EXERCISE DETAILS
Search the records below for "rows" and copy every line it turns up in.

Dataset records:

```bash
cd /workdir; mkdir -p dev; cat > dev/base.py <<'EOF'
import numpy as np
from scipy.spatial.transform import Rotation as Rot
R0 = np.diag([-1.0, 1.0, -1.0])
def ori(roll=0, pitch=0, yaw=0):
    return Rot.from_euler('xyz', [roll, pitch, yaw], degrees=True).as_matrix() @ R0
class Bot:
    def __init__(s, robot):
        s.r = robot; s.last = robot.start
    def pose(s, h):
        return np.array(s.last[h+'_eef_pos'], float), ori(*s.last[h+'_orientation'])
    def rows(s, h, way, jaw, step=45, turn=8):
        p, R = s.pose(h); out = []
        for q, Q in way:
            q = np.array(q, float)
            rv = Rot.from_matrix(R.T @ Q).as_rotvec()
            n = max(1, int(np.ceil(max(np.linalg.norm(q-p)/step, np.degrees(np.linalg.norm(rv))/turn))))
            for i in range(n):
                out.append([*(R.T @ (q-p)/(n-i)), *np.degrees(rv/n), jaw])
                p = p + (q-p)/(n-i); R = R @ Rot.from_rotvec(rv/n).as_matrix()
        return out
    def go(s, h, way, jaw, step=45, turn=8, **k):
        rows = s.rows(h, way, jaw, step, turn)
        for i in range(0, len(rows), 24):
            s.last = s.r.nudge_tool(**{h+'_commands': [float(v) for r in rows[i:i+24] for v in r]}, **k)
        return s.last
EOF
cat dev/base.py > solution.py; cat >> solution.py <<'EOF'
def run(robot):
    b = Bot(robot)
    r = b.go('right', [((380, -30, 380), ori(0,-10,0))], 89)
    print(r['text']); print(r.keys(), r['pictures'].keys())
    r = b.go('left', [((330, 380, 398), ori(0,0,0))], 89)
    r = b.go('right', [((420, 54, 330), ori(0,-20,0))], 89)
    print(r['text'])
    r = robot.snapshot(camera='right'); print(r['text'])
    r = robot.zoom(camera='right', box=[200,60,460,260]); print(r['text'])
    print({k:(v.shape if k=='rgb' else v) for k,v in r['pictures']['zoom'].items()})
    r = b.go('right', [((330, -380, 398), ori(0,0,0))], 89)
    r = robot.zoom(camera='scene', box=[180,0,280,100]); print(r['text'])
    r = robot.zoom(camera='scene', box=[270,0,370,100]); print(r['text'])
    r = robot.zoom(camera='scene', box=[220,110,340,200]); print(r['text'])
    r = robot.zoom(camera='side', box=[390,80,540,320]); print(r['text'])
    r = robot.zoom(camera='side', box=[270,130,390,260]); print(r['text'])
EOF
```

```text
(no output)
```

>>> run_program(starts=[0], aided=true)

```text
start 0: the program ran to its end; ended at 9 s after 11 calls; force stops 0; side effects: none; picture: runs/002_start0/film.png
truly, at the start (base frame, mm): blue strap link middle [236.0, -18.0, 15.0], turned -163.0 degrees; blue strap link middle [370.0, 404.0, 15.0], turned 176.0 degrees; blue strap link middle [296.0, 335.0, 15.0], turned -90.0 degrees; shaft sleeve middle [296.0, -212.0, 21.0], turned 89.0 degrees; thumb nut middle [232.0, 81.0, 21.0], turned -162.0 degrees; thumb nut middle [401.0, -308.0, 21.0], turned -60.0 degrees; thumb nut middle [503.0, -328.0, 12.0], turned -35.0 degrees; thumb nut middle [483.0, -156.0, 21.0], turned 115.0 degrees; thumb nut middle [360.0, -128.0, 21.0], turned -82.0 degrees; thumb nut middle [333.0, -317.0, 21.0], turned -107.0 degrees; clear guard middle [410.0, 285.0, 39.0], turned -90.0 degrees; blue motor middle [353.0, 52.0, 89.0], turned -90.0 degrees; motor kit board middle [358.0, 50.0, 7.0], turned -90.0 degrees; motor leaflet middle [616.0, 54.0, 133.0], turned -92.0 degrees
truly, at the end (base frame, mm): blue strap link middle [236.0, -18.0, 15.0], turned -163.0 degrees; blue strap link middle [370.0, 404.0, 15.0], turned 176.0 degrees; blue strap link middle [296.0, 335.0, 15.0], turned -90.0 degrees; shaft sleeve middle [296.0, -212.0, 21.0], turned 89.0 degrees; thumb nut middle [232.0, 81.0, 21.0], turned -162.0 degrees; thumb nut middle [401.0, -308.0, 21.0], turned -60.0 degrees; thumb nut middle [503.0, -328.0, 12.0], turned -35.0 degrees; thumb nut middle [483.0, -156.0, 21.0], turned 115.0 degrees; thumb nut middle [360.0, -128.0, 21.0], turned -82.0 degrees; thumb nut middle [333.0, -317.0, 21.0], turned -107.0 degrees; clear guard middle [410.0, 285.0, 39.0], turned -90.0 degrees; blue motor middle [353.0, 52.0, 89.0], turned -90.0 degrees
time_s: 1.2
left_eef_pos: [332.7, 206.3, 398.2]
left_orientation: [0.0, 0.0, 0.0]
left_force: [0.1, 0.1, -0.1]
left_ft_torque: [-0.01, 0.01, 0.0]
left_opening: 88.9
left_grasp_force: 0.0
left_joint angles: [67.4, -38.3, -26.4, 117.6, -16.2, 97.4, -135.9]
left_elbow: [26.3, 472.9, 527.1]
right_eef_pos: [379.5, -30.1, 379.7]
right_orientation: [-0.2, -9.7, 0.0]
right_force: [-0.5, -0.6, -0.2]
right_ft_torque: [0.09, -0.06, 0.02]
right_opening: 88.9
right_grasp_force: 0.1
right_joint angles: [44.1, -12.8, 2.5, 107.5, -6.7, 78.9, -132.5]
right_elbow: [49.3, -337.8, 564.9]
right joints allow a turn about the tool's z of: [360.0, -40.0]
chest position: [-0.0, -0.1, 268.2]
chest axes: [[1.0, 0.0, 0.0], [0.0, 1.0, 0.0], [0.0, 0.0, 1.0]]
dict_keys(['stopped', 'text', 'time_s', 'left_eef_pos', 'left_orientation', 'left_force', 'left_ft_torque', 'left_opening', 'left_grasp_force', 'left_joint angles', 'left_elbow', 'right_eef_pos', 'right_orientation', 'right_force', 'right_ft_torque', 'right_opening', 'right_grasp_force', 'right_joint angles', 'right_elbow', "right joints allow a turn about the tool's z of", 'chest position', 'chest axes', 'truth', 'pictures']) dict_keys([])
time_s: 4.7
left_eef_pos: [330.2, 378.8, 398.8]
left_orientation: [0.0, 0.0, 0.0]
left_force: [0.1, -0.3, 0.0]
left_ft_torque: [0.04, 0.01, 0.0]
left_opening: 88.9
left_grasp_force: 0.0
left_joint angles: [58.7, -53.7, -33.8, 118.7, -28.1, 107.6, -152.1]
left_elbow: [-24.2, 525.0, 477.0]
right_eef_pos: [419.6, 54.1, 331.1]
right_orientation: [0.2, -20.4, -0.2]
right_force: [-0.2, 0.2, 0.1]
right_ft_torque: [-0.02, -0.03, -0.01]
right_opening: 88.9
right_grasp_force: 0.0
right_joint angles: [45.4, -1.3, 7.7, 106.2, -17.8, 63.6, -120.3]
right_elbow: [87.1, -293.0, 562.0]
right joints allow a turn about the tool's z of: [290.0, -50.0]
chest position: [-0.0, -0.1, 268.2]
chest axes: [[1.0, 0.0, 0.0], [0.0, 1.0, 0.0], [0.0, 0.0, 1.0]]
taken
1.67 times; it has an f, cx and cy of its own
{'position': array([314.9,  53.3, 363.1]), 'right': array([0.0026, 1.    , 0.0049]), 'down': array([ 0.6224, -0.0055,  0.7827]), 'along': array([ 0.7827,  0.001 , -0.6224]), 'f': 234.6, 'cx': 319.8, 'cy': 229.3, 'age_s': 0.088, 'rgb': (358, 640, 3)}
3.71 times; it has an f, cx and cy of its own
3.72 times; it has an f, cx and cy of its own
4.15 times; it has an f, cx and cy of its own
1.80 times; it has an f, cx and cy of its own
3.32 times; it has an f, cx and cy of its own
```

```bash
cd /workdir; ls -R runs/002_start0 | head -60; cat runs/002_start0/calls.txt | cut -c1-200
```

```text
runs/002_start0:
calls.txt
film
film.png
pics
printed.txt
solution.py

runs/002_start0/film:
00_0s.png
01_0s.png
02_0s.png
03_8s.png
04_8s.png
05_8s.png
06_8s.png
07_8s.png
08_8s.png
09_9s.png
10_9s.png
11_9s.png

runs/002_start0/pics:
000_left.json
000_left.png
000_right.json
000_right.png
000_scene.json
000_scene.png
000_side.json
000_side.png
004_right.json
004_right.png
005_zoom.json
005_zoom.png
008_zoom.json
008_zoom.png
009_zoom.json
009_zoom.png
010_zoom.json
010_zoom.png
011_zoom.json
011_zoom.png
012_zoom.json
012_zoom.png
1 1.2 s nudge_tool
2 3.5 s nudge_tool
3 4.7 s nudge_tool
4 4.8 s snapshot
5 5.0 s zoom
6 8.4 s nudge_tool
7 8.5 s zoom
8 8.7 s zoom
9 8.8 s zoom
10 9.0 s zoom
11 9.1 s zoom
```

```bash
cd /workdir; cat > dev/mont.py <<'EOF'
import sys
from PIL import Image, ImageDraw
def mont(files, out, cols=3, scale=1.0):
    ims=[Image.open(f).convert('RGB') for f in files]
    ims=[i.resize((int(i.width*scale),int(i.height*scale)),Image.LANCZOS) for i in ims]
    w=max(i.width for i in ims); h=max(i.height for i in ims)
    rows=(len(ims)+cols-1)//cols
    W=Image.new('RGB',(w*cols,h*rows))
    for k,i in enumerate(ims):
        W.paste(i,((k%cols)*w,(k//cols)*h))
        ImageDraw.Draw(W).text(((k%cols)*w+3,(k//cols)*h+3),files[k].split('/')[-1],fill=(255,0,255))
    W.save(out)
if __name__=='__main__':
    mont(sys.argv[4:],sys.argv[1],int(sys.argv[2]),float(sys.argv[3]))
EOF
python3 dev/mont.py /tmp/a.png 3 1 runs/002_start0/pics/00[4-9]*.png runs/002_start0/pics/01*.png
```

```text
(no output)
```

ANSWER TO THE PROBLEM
    def rows(s, h, way, jaw, step=45, turn=8):
        rows = s.rows(h, way, jaw, step, turn)
        for i in range(0, len(rows), 24):
            s.last = s.r.nudge_tool(**{h+'_commands': [float(v) for r in rows[i:i+24] for v in r]}, **k)
    rows=(len(ims)+cols-1)//cols
    W=Image.new('RGB',(w*cols,h*rows))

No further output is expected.